World through our eyes

Created: 2014.06.19 / Updated: 2014.09.09 08:50

Although Lithuania is a small country with a population of 3 million, Lithuanians are actively engaged in social, development, economic and cultural projects aimed at bringing change in the daily life of local communities all around the world.

Lithuanian priest and missionary Hermanas Šulcas arrived in Rwanda in 1978. Starting with just a tent, the industrious priest went on to build a youth centre that offered food, education and teaching of trades for young people in need. He also founded a nearby school that is now attended by around 400 pupils.

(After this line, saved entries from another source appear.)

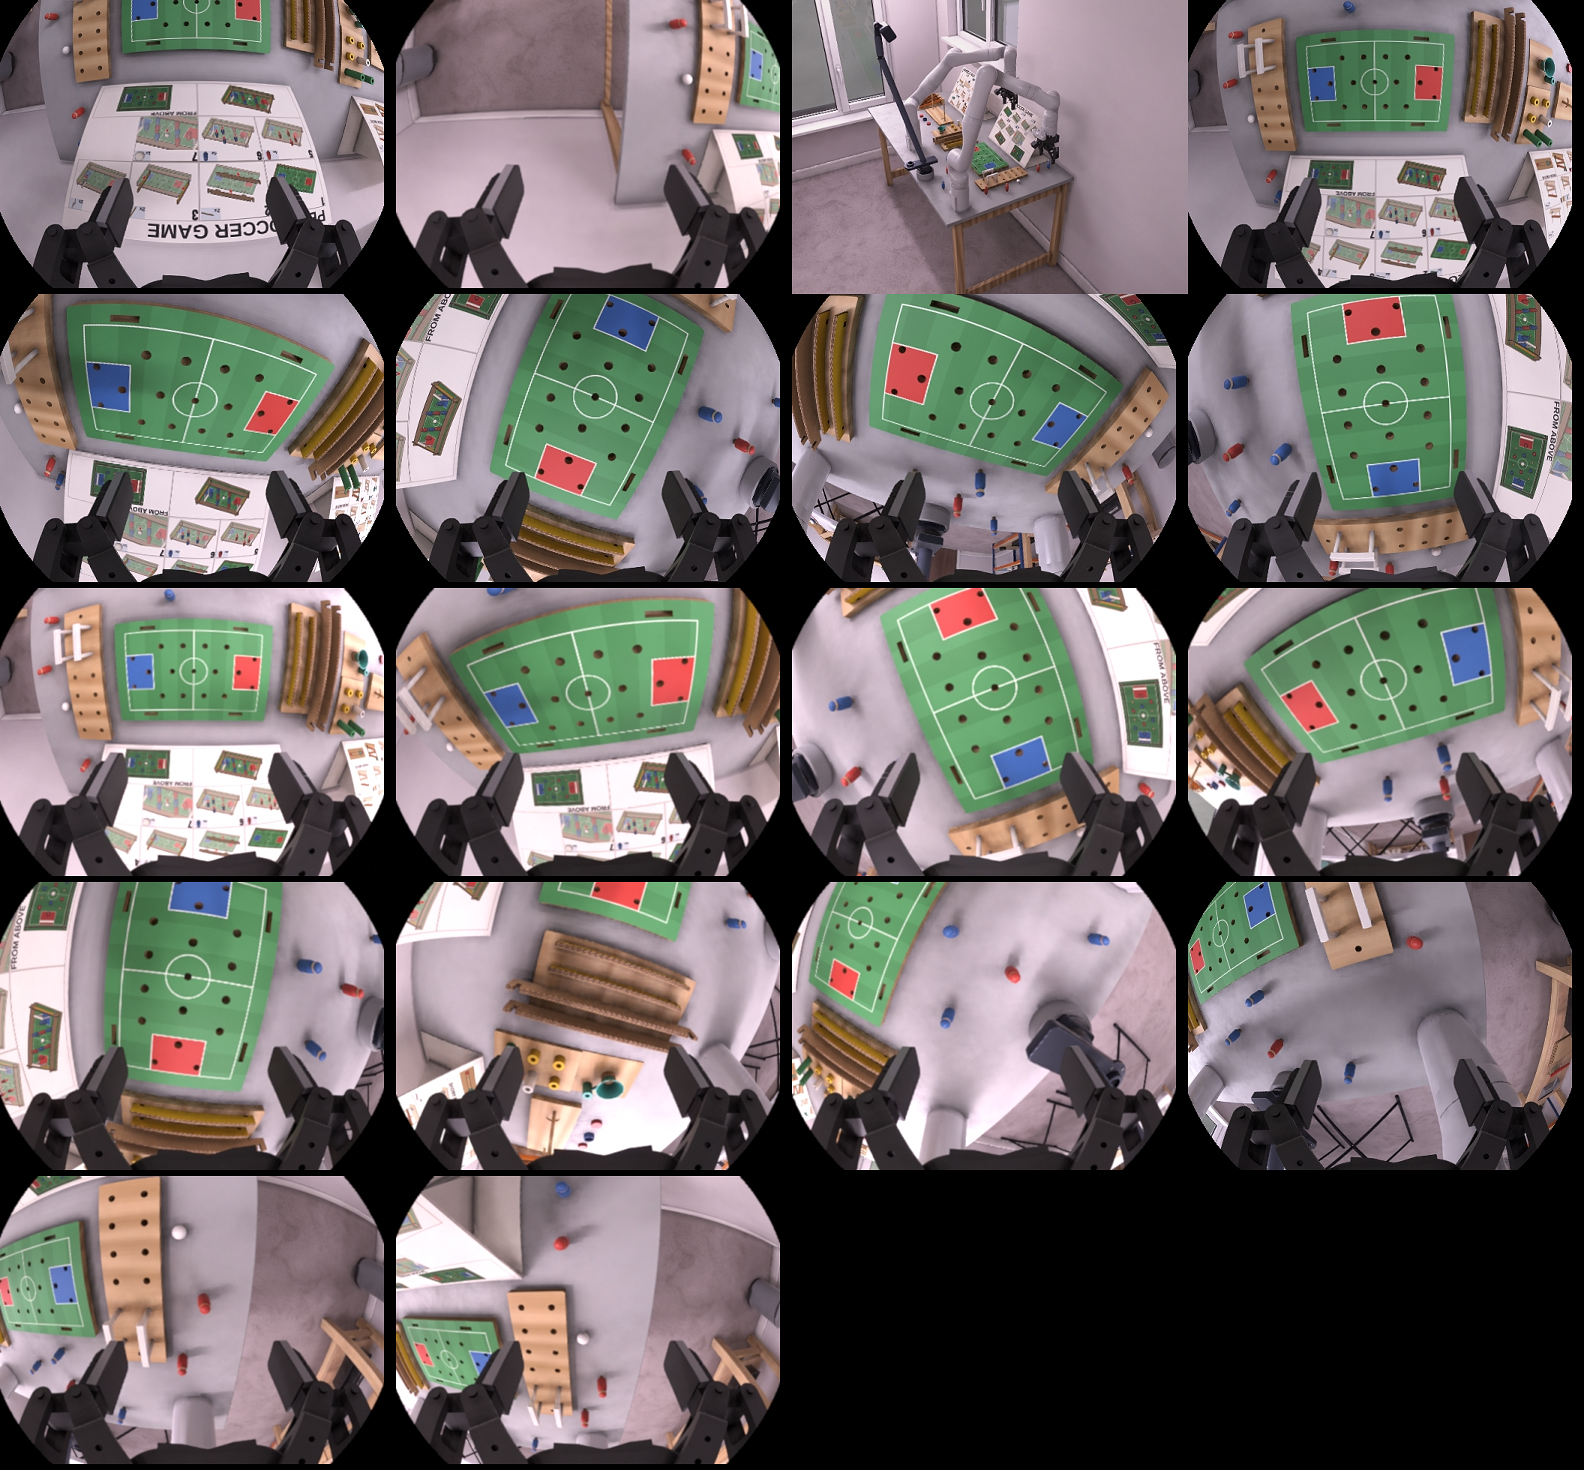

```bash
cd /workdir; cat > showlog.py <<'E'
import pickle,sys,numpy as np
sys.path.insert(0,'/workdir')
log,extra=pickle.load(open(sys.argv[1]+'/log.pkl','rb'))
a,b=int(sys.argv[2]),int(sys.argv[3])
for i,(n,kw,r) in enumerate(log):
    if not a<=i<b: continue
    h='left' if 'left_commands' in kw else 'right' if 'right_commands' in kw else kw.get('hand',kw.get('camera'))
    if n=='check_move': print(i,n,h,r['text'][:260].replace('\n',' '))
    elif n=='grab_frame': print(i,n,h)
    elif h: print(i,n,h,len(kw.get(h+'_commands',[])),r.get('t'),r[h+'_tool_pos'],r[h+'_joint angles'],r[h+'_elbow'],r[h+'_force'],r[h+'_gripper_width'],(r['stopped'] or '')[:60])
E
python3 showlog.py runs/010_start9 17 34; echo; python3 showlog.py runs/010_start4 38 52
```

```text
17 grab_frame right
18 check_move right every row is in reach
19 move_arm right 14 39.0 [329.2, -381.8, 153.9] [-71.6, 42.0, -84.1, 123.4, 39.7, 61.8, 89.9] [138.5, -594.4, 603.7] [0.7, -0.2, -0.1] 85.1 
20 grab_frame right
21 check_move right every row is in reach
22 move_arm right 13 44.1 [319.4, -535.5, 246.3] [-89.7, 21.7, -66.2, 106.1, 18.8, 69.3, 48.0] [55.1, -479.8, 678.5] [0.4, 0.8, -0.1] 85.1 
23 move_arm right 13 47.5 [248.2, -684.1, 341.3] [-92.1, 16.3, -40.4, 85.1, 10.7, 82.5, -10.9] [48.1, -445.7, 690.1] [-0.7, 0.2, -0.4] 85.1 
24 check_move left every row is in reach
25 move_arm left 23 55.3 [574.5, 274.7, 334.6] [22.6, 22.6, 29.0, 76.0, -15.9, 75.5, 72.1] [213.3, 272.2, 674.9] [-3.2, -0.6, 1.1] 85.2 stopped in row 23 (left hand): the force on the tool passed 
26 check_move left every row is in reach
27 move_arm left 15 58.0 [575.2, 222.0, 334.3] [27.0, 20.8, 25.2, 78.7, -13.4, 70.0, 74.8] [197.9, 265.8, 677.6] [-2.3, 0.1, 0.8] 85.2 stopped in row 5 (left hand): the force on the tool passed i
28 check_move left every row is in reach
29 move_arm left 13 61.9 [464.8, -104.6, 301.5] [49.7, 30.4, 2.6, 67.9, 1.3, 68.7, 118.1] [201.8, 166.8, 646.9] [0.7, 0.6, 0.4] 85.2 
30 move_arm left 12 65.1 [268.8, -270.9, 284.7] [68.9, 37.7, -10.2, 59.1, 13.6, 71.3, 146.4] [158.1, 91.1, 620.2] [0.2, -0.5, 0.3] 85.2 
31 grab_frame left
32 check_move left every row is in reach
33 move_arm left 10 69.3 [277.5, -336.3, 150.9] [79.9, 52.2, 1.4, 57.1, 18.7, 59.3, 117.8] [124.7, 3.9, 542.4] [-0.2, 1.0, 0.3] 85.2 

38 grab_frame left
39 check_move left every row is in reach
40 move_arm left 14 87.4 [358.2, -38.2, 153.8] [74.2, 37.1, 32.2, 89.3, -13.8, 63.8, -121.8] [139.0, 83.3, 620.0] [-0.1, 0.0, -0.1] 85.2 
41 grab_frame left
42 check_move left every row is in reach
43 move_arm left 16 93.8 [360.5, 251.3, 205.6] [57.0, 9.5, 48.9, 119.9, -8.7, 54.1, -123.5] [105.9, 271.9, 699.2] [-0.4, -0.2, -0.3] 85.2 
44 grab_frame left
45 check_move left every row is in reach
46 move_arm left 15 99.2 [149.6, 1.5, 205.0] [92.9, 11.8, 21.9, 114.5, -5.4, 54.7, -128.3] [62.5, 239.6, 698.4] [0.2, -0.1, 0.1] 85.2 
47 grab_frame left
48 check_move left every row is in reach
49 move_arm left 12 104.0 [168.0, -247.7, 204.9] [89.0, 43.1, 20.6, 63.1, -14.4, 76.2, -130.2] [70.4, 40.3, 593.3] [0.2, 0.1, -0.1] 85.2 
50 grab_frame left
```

During the 1994 Rwandan genocide the homestead was destroyed and many children did not survive, but Šulcas returned to rebuild it. The Youth Center is now run by the local youth brought up by Šulcas, who is dividing his time between Rwanda and traveling the world in search of donors for his initiatives. He has also opened a shelter for children, who need care and attention in Lithuania.

Mr. Šulcas was awarded the Cross of Commander of the Order of the Lithuanian Grand Duke Gediminas in 2008.

More information on his charity and support fund in Lithuania.

In 2012 six runners from Lithuania created a team with one objective in mind - to run the first ever Sierra Leone Marathon on 9 June 2012 in Sierra Leone, in support of the charity Street Child.  Since then, “Running for Change” has been raising funds for the construction and maintenance of a school in rural Sierra Leone. By the end of 2013 the runners had reached the initial target of raising Euro 25,000. The money is sufficient to fund the construction, for the first time, of permanent concrete foundations, a stable wooden structure and a metal roof. The school will also be re-equipped with new furniture, books, paper and pens for the students and teachers. In addition, the donations will go to support the training of two teachers. Finally, the funds will cover the running costs of the school for the next 3 years.

More information can be found here.

Jūratė de Prins, expert in African zoology and entomology at the Royal Museum for Central Africa in Belgium, was at the helm of a team in Tanzania that began collecting moths,  creating a reference collection and disseminating information on the damage they might cause to crops. The members of the expedition have collected approximately 1,500 specimens in the areas of Morogoro and Udzungwa National Park, including new species, identifying the plants they attack and the damage they cause.

In 2010, as part of a cooperation programme in partnership with the Sokoine Agricultural University in Tanzania, Jūratė de Prins contributed to developing a theoretical and practical training course on the diversity of lepidoptera moths. The course is specific and meant for on-site expert training. Currently, no information in the form of leaflets or posters is available on harmful African species and one of the objectives of Tanzanian partners is to prepare this material for dissemination.

Dr. Birutė Mary Galdikas has set up a camp in Indonesia and began documenting the behavior of the wild orangutans. Her work brought a widespread international attention to these creatures. Dr. Galdikas has studied orangutans longer than any other person in human history and has worked ceaselessly to save these reclusive creatures and their habitat by bringing their plight to the attention of the world. Dr. Galdikas, whose parents emigrated to Canada from Lithuania as wartime refugees, is now recognized by many as the leading authority on orangutans. The work that Dr. Galdikas started in 1971 is now among the lengthiest continuous studies of a mammal species ever conducted.

While campaigning actively on behalf of primate conservation, Dr. Galdikas continues her field research in one of the world’s few remaining wild places, Tanjung Puting National Park in Indonesian Borneo.
She has written several books, including a memoir entitled Reflections of Eden and featured in an IMAX documentary "Born to be Wild".

Visit Birute’s foundation, blog or connect with her by Twitter!

Since 2007, Daiva and Aleksas Luchtanas, a family of Lithuanian archeologists, have conducted the first ever archeological excavation in Ghor province, Afghanistan. A number of search and registration expeditions revealed remains of ancient settlements and buildings, an ancient town Koshke Bohar, a Buddhist monastery Vozguna Sange Bar, remains of Buddhist fortresses, Chalcolithic and Iron Age rock paintings by ancient inhabitants near the Qal'a-i-Malek Antaṟ Castle, a mythological and sacred place - the tomb of the legendary ruler Zahok, described by the ancient poem "Chach Nama". These finds cover an extensive chronological timeline - from the Chalcolithic (the 5th -3th millennium BC) to the era of Islam (the 13th century AD).

Aleksas Luchtanas admits that the fundamental question for the team has always been: "Does local population consider this activity useful and acceptable?". It seems like the answer has always been “yes”. Local religious leaders - mullahs - and local population appreciated the activity of Lithuanian archaeologists. Willingness to help, as well as invitations for tea and dinner, have always been sincere and genuine. Currently the local personnel carries on collecting information about new archeological findings and sending it to the Cultural Monument Protection Department in Kabul.